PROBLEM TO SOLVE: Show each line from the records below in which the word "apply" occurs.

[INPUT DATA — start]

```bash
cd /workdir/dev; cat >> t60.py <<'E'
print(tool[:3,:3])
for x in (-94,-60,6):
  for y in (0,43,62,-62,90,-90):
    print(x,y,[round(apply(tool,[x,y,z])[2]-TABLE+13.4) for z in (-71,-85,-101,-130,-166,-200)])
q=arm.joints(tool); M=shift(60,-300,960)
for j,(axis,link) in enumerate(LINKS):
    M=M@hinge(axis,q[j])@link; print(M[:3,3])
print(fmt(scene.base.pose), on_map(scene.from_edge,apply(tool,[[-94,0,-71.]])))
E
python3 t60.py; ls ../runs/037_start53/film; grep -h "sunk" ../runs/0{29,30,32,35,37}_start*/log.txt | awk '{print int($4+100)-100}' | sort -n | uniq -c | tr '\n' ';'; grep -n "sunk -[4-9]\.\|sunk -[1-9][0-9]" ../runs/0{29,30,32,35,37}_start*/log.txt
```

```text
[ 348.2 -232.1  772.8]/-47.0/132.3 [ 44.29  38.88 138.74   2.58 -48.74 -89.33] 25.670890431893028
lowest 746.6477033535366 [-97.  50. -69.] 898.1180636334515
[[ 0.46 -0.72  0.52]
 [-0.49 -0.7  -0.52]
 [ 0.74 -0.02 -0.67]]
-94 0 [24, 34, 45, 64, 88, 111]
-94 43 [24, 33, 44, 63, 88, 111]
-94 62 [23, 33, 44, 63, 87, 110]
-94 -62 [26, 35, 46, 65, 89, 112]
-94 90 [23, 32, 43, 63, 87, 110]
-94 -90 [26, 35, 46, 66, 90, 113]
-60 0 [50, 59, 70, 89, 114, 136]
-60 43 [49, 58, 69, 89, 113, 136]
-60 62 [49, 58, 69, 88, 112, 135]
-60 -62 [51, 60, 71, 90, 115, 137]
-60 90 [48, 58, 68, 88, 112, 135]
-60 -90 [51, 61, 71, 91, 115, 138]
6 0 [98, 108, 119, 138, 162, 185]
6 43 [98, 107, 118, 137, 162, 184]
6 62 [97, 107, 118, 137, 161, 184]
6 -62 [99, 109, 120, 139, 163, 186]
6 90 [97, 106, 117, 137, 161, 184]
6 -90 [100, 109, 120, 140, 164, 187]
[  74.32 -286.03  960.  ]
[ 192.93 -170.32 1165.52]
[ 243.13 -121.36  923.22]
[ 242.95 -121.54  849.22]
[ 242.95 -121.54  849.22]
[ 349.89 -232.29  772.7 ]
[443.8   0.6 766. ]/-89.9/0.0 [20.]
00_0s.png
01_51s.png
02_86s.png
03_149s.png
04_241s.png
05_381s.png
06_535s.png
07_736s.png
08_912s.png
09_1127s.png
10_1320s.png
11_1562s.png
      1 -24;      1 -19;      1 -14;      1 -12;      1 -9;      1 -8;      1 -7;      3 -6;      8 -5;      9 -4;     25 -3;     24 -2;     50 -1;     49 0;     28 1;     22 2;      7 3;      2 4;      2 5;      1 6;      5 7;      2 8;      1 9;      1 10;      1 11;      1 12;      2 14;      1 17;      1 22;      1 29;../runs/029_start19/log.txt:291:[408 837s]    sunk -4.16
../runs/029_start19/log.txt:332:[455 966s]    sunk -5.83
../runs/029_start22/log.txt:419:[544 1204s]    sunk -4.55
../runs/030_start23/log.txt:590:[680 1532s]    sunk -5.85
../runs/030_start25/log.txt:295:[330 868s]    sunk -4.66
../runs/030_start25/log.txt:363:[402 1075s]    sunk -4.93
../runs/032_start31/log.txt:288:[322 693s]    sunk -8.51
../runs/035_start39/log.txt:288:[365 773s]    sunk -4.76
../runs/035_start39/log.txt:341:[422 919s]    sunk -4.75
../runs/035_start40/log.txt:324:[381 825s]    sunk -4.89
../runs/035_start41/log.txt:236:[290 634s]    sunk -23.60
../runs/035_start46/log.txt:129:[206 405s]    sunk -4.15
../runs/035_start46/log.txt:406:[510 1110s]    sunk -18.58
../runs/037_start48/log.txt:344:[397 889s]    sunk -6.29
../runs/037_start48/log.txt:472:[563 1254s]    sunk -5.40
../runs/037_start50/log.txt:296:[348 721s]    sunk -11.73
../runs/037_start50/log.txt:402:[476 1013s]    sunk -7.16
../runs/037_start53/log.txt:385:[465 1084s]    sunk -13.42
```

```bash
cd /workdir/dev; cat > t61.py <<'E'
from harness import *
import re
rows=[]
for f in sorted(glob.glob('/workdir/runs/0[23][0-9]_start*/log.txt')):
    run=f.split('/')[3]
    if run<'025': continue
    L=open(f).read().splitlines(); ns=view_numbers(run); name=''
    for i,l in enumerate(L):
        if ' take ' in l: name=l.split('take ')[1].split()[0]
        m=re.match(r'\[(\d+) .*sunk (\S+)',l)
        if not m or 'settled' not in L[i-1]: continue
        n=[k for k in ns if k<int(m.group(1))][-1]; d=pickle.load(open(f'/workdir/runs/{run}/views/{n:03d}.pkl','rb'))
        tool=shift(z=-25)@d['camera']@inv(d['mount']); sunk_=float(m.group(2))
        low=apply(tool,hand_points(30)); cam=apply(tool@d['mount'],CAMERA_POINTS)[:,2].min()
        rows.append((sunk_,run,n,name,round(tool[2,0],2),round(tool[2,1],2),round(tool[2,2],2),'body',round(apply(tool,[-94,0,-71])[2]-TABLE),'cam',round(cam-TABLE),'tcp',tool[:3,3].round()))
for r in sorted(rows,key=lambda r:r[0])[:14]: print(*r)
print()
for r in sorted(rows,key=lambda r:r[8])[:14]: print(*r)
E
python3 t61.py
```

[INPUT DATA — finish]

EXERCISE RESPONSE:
    print(x,y,[round(apply(tool,[x,y,z])[2]-TABLE+13.4) for z in (-71,-85,-101,-130,-166,-200)])
print(fmt(scene.base.pose), on_map(scene.from_edge,apply(tool,[[-94,0,-71.]])))
        low=apply(tool,hand_points(30)); cam=apply(tool@d['mount'],CAMERA_POINTS)[:,2].min()
        rows.append((sunk_,run,n,name,round(tool[2,0],2),round(tool[2,1],2),round(tool[2,2],2),'body',round(apply(tool,[-94,0,-71])[2]-TABLE),'cam',round(cam-TABLE),'tcp',tool[:3,3].round()))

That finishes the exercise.